O juiz também ressaltou que o governo do Pará e a prefeitura de Aveiro haviam firmado um Acordo de Preservação em 2010, mas não implementaram medidas efetivas de conservação. O município chegou, inclusive, a realizar intervenções urbanísticas sem autorização do Iphan.
Cronograma para salvar Fordlândia
Para garantir a recuperação do distrito, a Justiça estabeleceu uma série de obrigações e prazos.
Em até 90 dias, os órgãos públicos deverão apresentar, sob coordenação do Iphan, um diagnóstico atualizado do estado de conservação dos principais imóveis históricos da localidade.

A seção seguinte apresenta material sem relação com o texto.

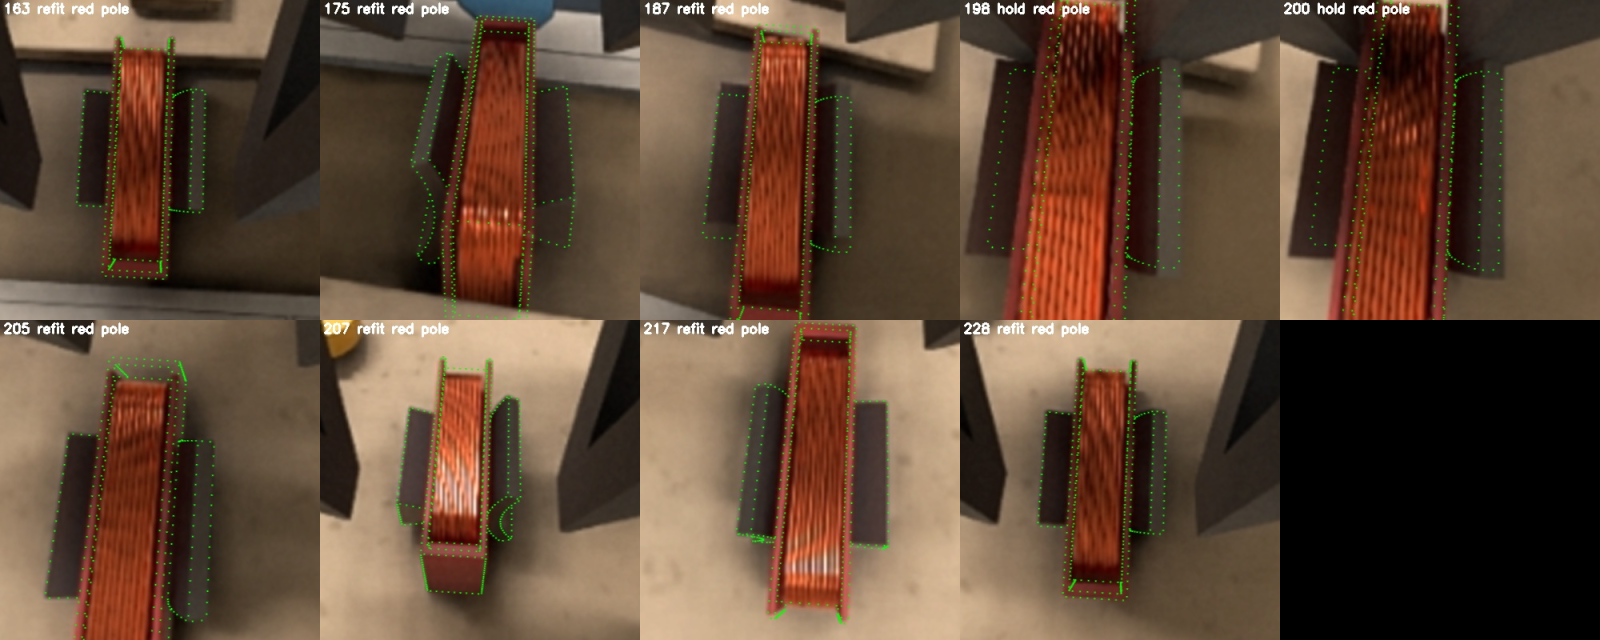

Entre eles estão o antigo Hospital de Fordlândia, atualmente em ruínas, os galpões industriais, o Armazém do Porto, as casas da Vila Americana, o convento, a Escola Henry Ford, o Cine Patinha — que sofreu recentemente o colapso da cobertura — e as vilas operárias.
No prazo de 180 dias deverá ser elaborado um Plano de Recuperação e Conservação contendo cronograma físico-financeiro, divisão de responsabilidades entre os entes públicos, definição das fontes de recursos e medidas emergenciais para estruturas ameaçadas de desabamento.
A execução das obras deverá começar em até 30 dias após a aprovação judicial do plano.
Outra determinação relevante envolve a regularização fundiária da área. A Superintendência do Patrimônio da União no Pará (SPU/PA) terá 120 dias para concluir a incorporação e o registro dos imóveis remanescentes da chamada Base Física de Fordlândia ao patrimônio da União, eliminando uma indefinição que frequentemente era utilizada como justificativa para a falta de intervenções.
A Justiça também determinou que a população local e a Defensoria Pública da União participem da elaboração das estratégias de recuperação e das discussões relacionadas à regularização das moradias existentes nas antigas vilas operárias.
Em caso de descumprimento dos prazos estabelecidos, a sentença prevê multas diárias de R$ 10 mil para a União e o Iphan, além de penalidades de R$ 5 mil por dia para o governo do Pará e a prefeitura de Aveiro.
Preservação independe de tombamento
Um dos aspectos mais relevantes da decisão envolve a discussão sobre o tombamento de Fordlândia.
O MPF defendia que a Justiça obrigasse o Iphan a concluir o processo administrativo de tombamento federal, aberto ainda em 1990. Entretanto, em maio de 2024, o Conselho Consultivo do órgão decidiu rejeitar o pedido de tombamento do complexo.
Apesar disso, a sentença concluiu que a obrigação de preservar o patrimônio não depende de seu reconhecimento formal por meio do tombamento. Com base em perícias técnicas, audiência pública e inspeção judicial realizada no local, a Justiça reconheceu o inquestionável valor histórico, cultural e arquitetônico de Fordlândia.
Segundo o entendimento adotado pelo magistrado, a proteção prevista no artigo 216 da Constituição Federal alcança bens de relevância histórica independentemente do instrumento jurídico utilizado para sua preservação.
Com a decisão, Fordlândia ganha uma nova perspectiva de futuro. Quase cem anos após sua fundação, o antigo projeto de Henry Ford poderá finalmente receber as intervenções necessárias para preservar um dos capítulos mais singulares da história da indústria automobilística e da presença estrangeira na Amazônia brasileira.